THE KEY to getting out of Afghanistan without turning Kabul over to the Taliban lies in replacing the failed US “Af-Pak’’ strategy with a new regional approach in which India, Iran, Russia, and China - all opposed to a Taliban takeover - join with the United States and NATO in stabilizing the country.
The “Af-Pak’’ strategy is based on the false premise that Pakistan and the United States are both opposed to Islamist influence in Afghanistan. In reality, Pakistan has long supported the Taliban insurgents there for what it considers a compelling strategic reason: to counter the influence of India in Kabul.
Despite this, the United States continues to give military aid and $800 million in annual cash subsidies to the Pakistan Army, supposedly for the express purpose of fighting the Taliban.
Until this pretense is ended, the United States will remain mired in a stalemate with Pakistan-supplied Taliban fighters. Equally important, Islamabad will be increasingly emboldened to demand the exclusion of Indian influence from Afghanistan as the price for cooperation there. Given India’s strong opposition to Islamist forces, this would directly conflict with US interests and goals.
Defenders of aid to Pakistan argue that its Inter-Services Intelligence directorate, the ISI, has given the CIA valuable information about Al Qaeda. Another compelling reason for US reluctance to threaten a cutoff of subsidies and aid is that Islamabad could counter by denying transit through Pakistan to supply US forces in Afghanistan.

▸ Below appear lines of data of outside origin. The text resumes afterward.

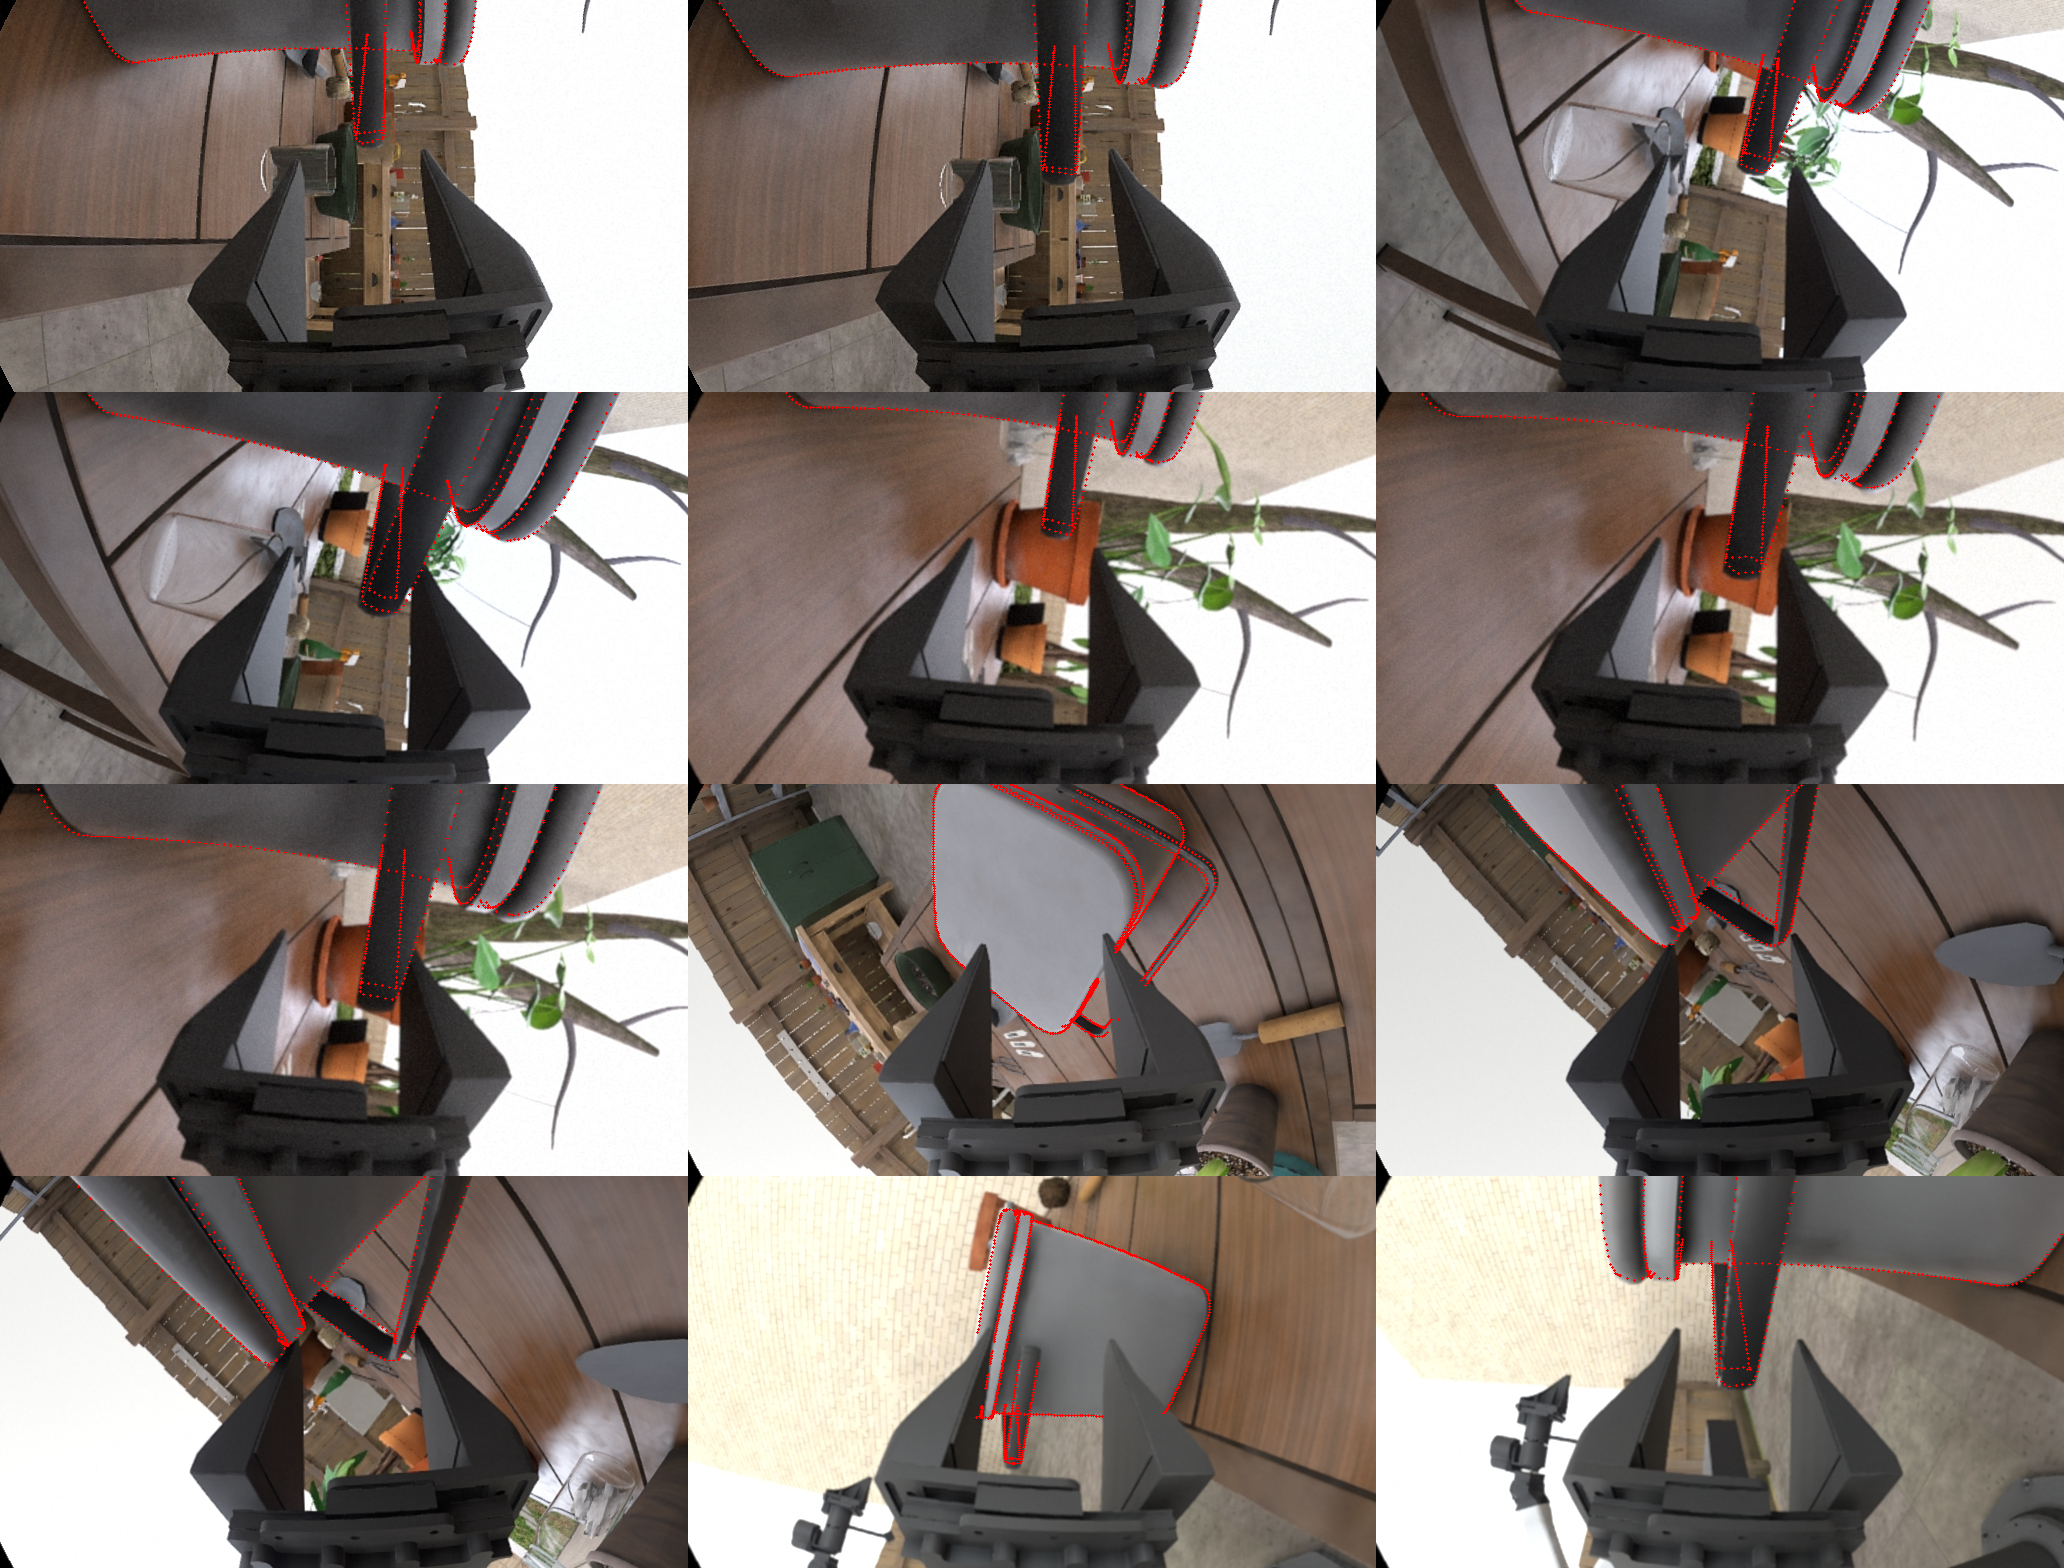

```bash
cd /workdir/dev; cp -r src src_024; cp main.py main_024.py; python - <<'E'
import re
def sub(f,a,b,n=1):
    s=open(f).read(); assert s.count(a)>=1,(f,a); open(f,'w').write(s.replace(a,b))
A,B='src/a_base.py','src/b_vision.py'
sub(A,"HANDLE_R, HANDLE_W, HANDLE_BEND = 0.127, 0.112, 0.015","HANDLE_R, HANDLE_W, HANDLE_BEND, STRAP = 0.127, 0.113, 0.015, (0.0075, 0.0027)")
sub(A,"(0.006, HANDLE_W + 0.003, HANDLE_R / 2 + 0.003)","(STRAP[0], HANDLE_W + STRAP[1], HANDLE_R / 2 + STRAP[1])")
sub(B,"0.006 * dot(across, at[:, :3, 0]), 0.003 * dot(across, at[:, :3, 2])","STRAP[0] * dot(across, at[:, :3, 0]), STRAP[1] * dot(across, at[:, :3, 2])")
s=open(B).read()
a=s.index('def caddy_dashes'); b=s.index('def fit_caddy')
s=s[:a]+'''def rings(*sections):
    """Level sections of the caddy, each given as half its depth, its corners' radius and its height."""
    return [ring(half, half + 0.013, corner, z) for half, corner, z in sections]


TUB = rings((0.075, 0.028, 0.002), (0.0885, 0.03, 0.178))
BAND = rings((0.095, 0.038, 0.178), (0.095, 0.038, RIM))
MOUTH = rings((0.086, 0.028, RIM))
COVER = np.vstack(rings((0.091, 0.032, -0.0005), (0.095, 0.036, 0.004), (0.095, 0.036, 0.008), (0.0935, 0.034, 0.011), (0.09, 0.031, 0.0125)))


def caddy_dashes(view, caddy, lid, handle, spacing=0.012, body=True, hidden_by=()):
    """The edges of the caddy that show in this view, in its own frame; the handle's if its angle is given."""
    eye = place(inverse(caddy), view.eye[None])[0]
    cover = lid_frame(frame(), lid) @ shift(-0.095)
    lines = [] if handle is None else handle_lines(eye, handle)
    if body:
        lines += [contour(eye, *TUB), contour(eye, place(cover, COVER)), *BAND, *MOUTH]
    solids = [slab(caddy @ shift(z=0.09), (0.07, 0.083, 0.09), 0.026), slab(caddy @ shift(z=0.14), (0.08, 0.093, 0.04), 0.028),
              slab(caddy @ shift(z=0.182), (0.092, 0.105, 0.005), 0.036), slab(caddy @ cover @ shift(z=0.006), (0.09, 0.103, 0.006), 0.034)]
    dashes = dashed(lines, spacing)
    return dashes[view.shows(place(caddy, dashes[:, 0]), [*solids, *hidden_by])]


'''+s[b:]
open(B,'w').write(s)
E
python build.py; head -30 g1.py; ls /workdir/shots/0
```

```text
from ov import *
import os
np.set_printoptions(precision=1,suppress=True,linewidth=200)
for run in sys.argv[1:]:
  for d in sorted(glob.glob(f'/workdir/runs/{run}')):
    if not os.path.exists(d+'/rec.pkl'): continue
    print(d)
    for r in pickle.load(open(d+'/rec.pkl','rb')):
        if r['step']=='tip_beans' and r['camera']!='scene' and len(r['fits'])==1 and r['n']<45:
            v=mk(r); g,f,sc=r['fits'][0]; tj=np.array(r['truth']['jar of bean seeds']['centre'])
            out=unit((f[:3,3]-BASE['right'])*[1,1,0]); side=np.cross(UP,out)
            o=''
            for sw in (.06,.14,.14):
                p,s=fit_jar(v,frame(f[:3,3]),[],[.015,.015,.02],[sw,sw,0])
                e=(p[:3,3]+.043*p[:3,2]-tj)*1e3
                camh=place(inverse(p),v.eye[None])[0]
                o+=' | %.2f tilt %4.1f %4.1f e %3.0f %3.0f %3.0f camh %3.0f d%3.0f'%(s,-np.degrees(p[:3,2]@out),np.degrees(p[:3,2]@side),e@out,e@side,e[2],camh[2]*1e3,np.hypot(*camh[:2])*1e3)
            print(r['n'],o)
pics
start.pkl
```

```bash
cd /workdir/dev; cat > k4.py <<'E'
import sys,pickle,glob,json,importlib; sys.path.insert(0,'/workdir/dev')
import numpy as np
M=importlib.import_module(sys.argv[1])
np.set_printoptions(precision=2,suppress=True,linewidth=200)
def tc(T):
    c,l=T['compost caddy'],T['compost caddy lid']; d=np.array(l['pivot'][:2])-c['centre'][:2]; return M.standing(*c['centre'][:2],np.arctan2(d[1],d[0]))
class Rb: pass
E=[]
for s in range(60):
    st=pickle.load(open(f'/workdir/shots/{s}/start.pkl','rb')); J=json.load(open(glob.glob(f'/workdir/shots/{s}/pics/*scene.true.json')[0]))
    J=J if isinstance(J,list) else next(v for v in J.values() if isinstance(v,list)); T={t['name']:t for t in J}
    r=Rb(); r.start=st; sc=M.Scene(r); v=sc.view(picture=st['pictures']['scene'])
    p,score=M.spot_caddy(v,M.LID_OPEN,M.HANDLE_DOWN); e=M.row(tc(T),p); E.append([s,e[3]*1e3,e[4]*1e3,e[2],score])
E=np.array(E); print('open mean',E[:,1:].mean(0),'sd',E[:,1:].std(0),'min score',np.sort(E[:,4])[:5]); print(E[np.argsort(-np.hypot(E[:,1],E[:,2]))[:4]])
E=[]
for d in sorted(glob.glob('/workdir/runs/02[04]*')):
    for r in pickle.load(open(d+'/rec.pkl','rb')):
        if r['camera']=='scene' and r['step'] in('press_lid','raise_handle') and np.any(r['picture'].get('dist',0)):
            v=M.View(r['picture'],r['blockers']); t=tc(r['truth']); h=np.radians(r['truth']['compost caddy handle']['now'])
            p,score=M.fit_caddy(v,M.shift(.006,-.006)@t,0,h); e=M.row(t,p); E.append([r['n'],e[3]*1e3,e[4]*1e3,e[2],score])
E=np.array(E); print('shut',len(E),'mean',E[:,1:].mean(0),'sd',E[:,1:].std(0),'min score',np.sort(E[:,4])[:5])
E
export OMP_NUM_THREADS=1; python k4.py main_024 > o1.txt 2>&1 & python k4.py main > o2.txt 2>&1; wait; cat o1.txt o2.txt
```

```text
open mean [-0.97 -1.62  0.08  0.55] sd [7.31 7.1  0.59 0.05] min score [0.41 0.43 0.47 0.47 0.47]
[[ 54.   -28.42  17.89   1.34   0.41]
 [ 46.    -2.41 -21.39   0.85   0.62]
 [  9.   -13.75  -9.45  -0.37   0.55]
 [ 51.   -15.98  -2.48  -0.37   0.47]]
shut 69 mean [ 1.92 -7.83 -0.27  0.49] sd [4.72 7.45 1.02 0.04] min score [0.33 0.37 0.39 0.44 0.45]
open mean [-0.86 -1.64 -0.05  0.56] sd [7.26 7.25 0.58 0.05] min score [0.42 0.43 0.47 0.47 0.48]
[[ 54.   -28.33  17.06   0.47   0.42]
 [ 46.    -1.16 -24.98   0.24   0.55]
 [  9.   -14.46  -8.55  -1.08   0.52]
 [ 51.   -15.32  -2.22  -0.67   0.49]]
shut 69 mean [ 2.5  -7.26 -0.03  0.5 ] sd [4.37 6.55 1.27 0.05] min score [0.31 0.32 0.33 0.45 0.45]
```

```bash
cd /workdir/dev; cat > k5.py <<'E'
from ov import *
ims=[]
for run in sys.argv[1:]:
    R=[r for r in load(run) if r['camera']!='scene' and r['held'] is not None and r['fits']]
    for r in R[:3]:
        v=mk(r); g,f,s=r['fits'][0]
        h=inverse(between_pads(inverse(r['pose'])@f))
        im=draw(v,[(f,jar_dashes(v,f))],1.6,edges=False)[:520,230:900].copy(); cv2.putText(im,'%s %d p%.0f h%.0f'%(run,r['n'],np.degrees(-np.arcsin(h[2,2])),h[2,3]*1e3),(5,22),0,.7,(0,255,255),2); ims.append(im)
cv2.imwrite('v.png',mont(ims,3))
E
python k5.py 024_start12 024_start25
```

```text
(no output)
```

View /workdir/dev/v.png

“With one hand, they threaten to prevent you from prosecuting the war unless you pay them off,’’ Said Jawad, the Afghan ambassador to the United States, said. “With the other, they help the Taliban to make sure that the war keeps going on and the aid keeps flowing.’’
To escape from this trap, the United States should make three policy changes:
First, the administration should make clear that it recognizes the right of India, as the preeminent South Asian power, to be a major player in Kabul. The spokesman of the Pakistan armed forces, Major General Athar Abbas, criticizing the “overinvolvement of Indians in Afghanistan’’ in a July CNN interview, specifically warned against any Indian role in training the Afghan Army. But such a role could be a valuable supplement to the current faltering US-NATO training efforts. Indian aid to Kabul has so far been limited to $1.2 billion in economic aid.
Second, the Obama administration should seek Pakistan’s help in negotiating peace agreements with local Taliban factions, following up earlier Saudi Arabian initiatives. To get Taliban participation, such agreements would have to include a timetable for phased withdrawal of most US forces from all but the major cities and highways of Afghanistan.
Third, local peace agreements should be linked to a larger peace process negotiated at regional conferences attended by India, Iran, Russia, and China, in addition to the United States, NATO, Pakistan, and Saudi Arabia.
India feels encircled by ISI-supported Islamist forces operating out of Bangladesh and Nepal as well as Afghanistan and Pakistan. Shi’ite-majority Iran opposes the Sunni Taliban, and China, facing an Islamist uprising in Sinkiang, is increasingly wary of Taliban rule in Kabul. Bringing these nations into Afghan affairs would offset Pakistani support for the Taliban so that its influence remains confined to its strongholds in the ethnically Pashtun south and east and it does not become dominant in Kabul.
A peace process that leads to a phased withdrawal of most US forces would end the dependence of the United States on Pakistani supply lines. It would then be possible, at last, for the United States to use its enormous aid leverage in Islamabad effectively.
If the Al Qaeda leadership is still in Pakistan, and if ISI provides actionable intelligence that facilitates its destruction, then the existing US payoffs to the army should continue. But if Al Qaeda is no longer centered in Pakistan, as some suspect, or if ISI is unable to provide actionable intelligence, then the United States should restrict its aid to Islamabad to large-scale economic assistance focused on development and education. Maintaining friendly ties with Pakistan as a major Third World country and a nuclear weapons state should continue to be a US priority. But the tail should no longer wag the dog.
Selig S. Harrison, author of “Out of Afghanistan’’ and “In Afghanistan’s Shadow,’’ is director of the Asia Program at the Center for International Policy.